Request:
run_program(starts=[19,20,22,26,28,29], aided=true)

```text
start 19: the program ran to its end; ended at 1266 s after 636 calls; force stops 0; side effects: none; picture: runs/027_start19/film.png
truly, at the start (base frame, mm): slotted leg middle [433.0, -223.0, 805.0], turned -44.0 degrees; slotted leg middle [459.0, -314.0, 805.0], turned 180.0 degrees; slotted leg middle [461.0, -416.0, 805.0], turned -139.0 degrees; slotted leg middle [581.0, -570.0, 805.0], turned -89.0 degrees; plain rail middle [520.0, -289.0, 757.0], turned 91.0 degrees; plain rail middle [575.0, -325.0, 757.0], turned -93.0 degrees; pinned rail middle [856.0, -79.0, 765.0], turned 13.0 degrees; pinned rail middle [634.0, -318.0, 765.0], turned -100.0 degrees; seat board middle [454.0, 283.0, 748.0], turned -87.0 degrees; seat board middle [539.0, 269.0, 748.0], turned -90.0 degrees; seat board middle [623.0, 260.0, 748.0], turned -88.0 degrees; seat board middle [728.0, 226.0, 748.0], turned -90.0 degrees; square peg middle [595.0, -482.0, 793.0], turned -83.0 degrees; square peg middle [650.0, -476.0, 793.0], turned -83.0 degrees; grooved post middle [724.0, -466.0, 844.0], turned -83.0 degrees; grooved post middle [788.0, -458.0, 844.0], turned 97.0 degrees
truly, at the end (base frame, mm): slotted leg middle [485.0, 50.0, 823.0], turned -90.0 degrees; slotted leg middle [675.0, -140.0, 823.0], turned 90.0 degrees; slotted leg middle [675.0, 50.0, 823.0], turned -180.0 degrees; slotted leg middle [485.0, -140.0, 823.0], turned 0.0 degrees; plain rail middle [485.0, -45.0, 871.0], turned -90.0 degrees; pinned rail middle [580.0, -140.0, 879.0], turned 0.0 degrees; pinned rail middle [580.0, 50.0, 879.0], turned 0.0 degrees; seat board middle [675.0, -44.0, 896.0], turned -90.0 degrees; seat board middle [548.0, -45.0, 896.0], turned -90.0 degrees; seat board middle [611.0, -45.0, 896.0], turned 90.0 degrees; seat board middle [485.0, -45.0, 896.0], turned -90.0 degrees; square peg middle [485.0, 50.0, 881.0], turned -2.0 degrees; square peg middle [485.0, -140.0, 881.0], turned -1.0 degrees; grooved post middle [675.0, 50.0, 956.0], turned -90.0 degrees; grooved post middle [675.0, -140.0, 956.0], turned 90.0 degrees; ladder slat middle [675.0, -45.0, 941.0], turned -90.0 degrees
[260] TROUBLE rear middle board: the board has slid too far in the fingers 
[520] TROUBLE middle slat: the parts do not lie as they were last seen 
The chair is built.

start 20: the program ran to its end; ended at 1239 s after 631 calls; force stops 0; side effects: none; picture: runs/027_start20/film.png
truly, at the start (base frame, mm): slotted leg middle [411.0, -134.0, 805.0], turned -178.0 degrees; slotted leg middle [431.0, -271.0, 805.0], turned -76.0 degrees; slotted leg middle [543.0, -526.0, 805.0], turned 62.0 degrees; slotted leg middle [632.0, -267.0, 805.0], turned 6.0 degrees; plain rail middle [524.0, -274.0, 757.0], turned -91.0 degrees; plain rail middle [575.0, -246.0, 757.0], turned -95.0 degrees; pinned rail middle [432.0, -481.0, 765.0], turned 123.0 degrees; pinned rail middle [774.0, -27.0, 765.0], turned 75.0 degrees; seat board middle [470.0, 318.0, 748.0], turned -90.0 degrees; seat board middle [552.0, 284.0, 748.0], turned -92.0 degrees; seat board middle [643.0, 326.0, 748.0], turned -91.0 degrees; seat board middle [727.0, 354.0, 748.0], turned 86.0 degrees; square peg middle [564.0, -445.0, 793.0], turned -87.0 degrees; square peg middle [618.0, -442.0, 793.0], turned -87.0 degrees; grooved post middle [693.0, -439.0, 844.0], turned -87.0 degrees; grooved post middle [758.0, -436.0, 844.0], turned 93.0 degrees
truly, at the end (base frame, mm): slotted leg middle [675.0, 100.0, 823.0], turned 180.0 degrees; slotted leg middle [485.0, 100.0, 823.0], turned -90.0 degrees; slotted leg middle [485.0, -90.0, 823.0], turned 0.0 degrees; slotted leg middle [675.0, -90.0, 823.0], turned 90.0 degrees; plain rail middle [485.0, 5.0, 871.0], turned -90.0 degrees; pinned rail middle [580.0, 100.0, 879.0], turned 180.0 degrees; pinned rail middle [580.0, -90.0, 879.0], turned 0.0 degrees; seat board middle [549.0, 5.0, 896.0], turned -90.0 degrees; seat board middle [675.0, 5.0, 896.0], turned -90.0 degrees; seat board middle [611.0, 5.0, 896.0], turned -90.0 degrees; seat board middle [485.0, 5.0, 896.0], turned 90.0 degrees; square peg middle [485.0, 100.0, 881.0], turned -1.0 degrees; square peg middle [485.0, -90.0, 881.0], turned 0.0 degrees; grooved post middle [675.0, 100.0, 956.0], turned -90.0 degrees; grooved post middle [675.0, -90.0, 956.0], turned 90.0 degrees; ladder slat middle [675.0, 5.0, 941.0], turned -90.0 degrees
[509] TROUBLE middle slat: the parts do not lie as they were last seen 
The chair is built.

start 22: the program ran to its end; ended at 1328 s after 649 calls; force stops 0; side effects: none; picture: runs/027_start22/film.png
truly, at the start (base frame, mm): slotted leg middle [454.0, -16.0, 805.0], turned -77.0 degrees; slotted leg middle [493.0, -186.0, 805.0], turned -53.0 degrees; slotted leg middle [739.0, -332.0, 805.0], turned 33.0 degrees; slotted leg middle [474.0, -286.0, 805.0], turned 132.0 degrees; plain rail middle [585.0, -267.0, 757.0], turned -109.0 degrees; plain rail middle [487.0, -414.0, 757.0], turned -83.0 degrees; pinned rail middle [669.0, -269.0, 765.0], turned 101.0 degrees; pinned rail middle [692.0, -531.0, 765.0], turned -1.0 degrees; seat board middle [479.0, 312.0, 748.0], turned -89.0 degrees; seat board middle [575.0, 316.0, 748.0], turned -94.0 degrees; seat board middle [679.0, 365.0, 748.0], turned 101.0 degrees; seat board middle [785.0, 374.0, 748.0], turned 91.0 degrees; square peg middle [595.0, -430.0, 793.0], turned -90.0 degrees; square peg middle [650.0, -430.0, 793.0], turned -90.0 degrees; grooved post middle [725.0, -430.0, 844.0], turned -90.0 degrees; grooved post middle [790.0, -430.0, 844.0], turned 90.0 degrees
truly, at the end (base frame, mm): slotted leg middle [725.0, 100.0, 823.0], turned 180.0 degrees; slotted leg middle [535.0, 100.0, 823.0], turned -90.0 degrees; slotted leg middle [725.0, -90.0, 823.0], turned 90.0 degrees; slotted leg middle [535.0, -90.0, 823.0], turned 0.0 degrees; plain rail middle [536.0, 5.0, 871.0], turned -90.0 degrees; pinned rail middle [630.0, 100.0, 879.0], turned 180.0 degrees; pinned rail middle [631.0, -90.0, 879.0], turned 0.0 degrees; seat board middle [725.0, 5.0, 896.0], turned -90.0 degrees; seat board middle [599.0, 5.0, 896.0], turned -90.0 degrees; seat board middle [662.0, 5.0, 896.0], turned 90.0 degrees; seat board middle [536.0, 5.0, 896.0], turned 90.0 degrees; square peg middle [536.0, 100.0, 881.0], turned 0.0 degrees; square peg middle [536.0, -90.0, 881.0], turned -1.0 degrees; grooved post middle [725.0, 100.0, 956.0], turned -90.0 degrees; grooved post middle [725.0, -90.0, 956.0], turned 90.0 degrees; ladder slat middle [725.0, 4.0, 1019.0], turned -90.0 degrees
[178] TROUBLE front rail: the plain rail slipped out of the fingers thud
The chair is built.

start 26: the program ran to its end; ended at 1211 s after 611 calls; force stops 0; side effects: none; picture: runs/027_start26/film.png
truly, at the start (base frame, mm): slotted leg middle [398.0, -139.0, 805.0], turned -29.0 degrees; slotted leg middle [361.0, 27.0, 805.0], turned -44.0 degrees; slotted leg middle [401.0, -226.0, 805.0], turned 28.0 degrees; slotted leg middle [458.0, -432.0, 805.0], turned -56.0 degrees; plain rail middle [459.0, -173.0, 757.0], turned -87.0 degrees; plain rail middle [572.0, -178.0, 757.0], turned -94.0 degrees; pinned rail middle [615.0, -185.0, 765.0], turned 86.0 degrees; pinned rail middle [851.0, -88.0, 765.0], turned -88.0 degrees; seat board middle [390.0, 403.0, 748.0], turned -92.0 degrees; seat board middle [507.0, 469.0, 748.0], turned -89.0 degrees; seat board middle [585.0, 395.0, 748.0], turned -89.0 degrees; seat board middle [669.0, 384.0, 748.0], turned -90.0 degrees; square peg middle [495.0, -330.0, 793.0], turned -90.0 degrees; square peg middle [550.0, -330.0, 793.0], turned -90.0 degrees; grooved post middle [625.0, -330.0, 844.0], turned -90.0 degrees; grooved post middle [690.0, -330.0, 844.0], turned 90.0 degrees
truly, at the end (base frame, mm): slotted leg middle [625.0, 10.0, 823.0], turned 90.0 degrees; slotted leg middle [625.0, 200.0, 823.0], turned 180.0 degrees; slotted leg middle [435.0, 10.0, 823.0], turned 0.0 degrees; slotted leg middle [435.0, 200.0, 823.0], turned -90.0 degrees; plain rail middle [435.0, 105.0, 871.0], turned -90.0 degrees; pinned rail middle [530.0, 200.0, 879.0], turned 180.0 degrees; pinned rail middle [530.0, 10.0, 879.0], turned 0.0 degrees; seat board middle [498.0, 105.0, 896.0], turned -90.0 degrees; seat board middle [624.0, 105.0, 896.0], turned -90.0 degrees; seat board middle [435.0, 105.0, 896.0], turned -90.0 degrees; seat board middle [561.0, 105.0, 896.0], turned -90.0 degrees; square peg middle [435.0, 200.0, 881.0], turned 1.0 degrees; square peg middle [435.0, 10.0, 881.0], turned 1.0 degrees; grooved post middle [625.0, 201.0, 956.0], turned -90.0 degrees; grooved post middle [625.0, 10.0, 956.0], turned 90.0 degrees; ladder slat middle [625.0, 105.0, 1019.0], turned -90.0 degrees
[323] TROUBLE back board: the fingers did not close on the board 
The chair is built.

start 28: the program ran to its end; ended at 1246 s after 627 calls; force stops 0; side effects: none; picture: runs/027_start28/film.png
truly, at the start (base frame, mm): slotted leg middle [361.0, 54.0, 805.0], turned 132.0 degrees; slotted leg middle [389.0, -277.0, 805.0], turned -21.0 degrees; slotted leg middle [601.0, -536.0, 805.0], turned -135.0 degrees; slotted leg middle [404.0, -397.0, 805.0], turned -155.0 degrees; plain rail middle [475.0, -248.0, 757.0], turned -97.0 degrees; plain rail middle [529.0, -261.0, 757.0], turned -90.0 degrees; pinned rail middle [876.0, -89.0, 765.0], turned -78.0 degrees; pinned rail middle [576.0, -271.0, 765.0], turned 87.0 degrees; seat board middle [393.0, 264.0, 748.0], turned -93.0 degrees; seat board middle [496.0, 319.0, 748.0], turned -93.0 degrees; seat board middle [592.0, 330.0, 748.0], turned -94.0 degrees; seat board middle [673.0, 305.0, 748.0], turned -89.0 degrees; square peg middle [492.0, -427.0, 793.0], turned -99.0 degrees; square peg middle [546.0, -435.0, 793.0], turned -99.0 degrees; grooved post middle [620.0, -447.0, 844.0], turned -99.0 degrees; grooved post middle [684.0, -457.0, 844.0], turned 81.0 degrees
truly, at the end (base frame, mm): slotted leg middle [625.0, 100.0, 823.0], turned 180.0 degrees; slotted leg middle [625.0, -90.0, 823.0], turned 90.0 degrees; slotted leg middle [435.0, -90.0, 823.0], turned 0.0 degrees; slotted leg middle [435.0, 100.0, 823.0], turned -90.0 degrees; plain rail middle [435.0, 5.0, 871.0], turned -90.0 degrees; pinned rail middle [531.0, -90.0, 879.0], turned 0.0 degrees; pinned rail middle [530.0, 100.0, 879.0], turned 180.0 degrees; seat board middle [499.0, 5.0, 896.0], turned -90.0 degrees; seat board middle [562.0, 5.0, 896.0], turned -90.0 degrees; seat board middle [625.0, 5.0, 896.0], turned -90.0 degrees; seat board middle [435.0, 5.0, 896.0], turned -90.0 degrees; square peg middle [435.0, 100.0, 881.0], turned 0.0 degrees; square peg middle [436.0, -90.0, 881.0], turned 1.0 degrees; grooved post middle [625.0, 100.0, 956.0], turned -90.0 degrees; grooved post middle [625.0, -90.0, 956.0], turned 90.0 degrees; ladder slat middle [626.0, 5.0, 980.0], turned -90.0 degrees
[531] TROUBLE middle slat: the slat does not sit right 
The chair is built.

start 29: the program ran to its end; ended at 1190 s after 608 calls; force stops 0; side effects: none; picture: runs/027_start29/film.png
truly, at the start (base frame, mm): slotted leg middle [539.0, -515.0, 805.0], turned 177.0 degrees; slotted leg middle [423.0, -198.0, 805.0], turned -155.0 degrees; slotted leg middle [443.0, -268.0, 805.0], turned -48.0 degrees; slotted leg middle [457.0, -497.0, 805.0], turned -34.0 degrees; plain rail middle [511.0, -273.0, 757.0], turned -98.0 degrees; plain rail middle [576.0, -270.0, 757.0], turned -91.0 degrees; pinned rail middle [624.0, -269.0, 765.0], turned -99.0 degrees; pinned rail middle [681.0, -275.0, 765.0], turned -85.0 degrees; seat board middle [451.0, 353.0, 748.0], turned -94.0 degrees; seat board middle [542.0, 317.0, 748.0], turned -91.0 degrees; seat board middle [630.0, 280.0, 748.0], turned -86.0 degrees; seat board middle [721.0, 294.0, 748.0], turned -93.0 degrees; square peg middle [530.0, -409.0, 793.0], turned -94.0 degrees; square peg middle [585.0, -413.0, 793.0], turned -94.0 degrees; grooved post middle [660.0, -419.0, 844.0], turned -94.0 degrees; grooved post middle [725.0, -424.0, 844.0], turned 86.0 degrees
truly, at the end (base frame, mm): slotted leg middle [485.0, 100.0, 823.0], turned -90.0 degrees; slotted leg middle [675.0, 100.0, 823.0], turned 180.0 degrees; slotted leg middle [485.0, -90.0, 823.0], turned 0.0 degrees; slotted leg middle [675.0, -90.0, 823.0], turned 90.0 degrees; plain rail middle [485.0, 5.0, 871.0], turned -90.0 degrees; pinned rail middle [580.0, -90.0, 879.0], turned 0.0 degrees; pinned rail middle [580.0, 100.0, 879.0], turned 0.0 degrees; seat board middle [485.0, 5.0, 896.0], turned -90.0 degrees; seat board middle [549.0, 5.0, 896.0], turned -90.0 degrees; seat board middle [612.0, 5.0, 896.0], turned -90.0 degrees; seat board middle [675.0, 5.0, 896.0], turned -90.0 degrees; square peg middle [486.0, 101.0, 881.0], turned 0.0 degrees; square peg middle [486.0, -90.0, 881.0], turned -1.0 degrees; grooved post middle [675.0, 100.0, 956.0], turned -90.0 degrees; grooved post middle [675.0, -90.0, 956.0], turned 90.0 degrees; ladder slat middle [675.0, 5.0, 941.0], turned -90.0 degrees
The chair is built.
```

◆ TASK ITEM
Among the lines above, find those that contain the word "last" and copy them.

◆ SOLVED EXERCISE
[520] TROUBLE middle slat: the parts do not lie as they were last seen 
[509] TROUBLE middle slat: the parts do not lie as they were last seen 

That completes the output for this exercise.